I am trying to develop ratings for my application, where a User is able to set a specific rating for a comment. I have followed the following tutorial in order to do so.
Here are my associations:
class Rating < ActiveRecord::Base
belongs_to :comment
belongs_to :user
end
class Comment < ActiveRecord::Base
has_many :ratings
belongs_to :user
end
class User < ActiveRecord::Base
has_many :ratings
has_many :comments
end
My problem here is that, in the index action of my comments controller, I need to include the rating that the user has done for that comment. In the tutorial is just shown how to select a particular rating by doing this:
@rating = Rating.where(comment_id: @comment.id, user_id: @current_user.id).first
unless @rating
@rating = Rating.create(comment_id: @comment.id, user_id: @current_user.id, score: 0)
end
However, I will have several ratings, because in my controller I have:
def index
@comments = @page.comments #Here each comment should have the associated rating for the current_user, or a newly created rating if it does not exist.
end
You want to find the comment's rating where the rating's user_id matches the current user.
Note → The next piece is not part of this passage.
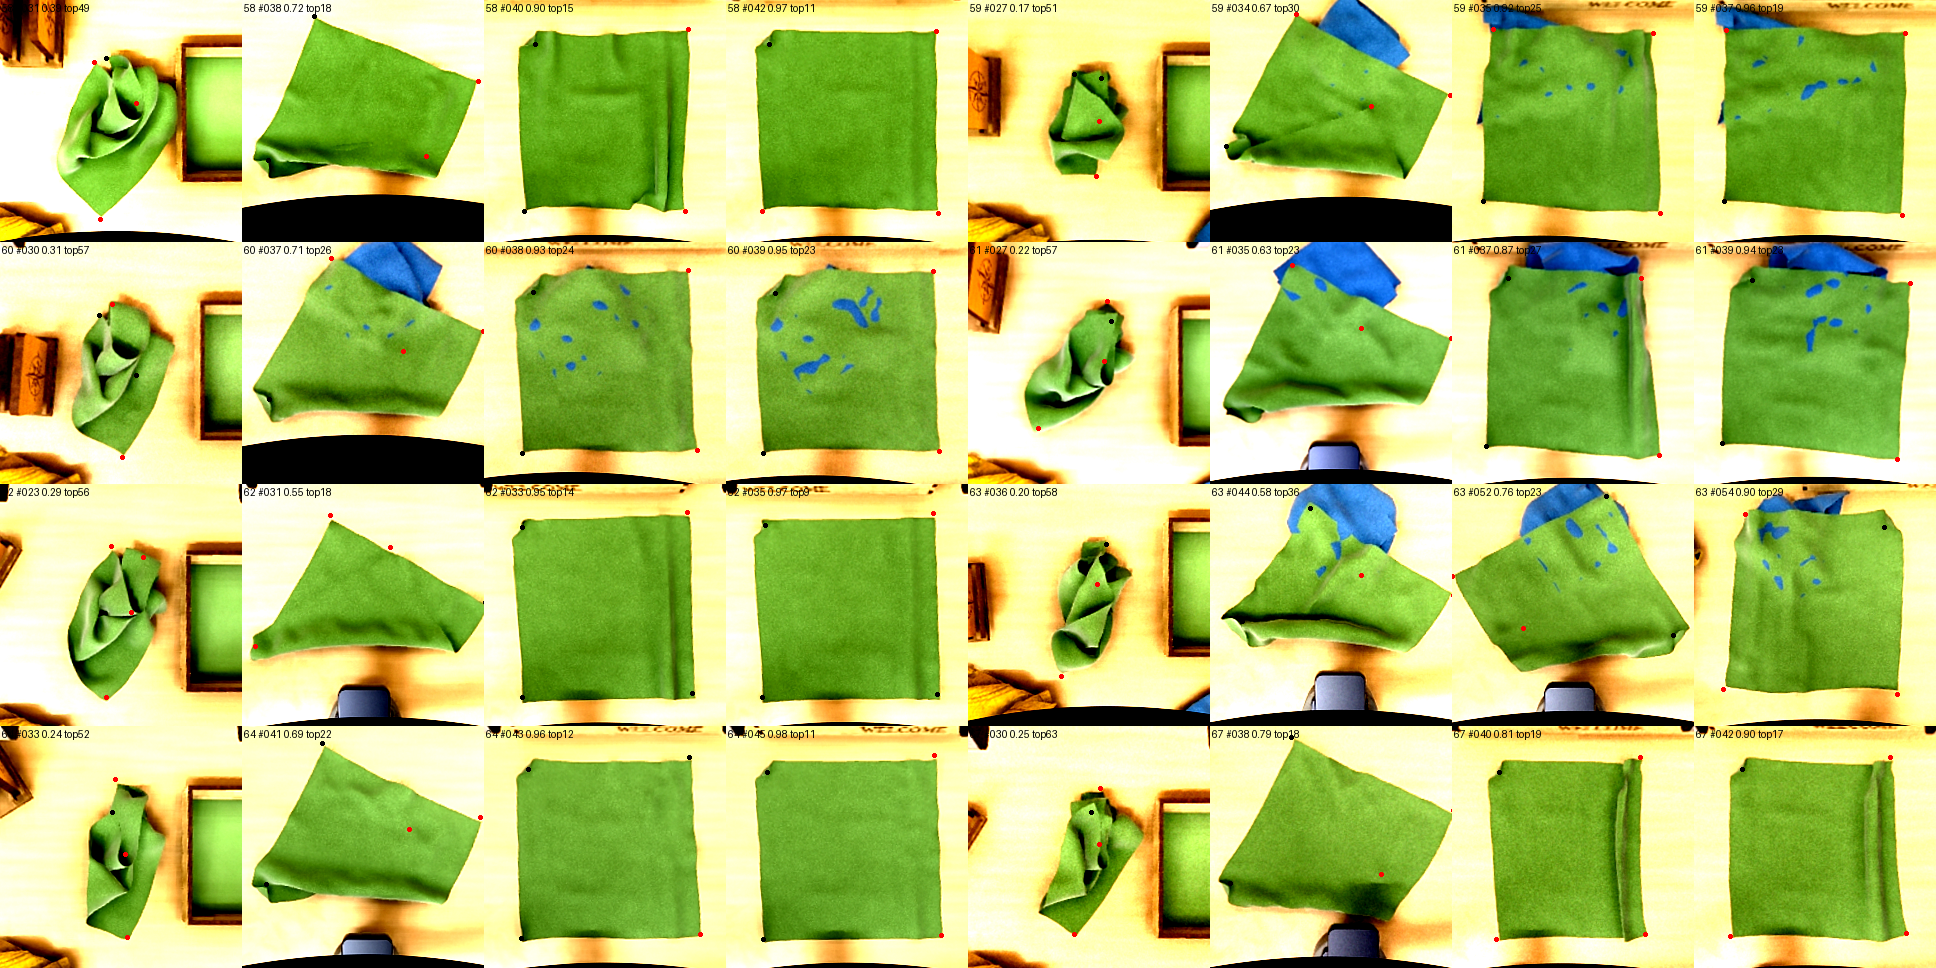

<%= comment.ratings.where(user_id: current_user.id).first %>
However this sort of logic is pretty cumbersome in the views, a better strategy would be to define a scope in Rating
that returns all ratings made by a specific user.
class Rating
scope :by_user, lambda { |user| where(user_id: user.id) }
end
class Comment
# this will return either the rating created by the given user, or nil
def rating_by_user(user)
ratings.by_user(user).first
end
end
Now in your view, you have access to the rating for the comment created by the current user:
<% @comments.each do |comment| %>
<%= comment.rating_by_user(current_user) %>
<% end %>
If you want to eager load all ratings in your index page, you can do the following:
def index
@comments = page.comments.includes(:ratings)
end
You can then find the correct rating with the following:
<% @comments.each do |comment| %>
<%= comment.ratings.find { |r| r.user_id == current_user.id } %>
<% end %>
This would return the correct rating without generating any extra SQL queries, at the expense of loading every associated rating for each comment.
I'm not aware of a way in ActiveRecord to eager load a subset of a has_many relationship. See this related StackOverflow question, as well as this blog post that contains more information about eager loading.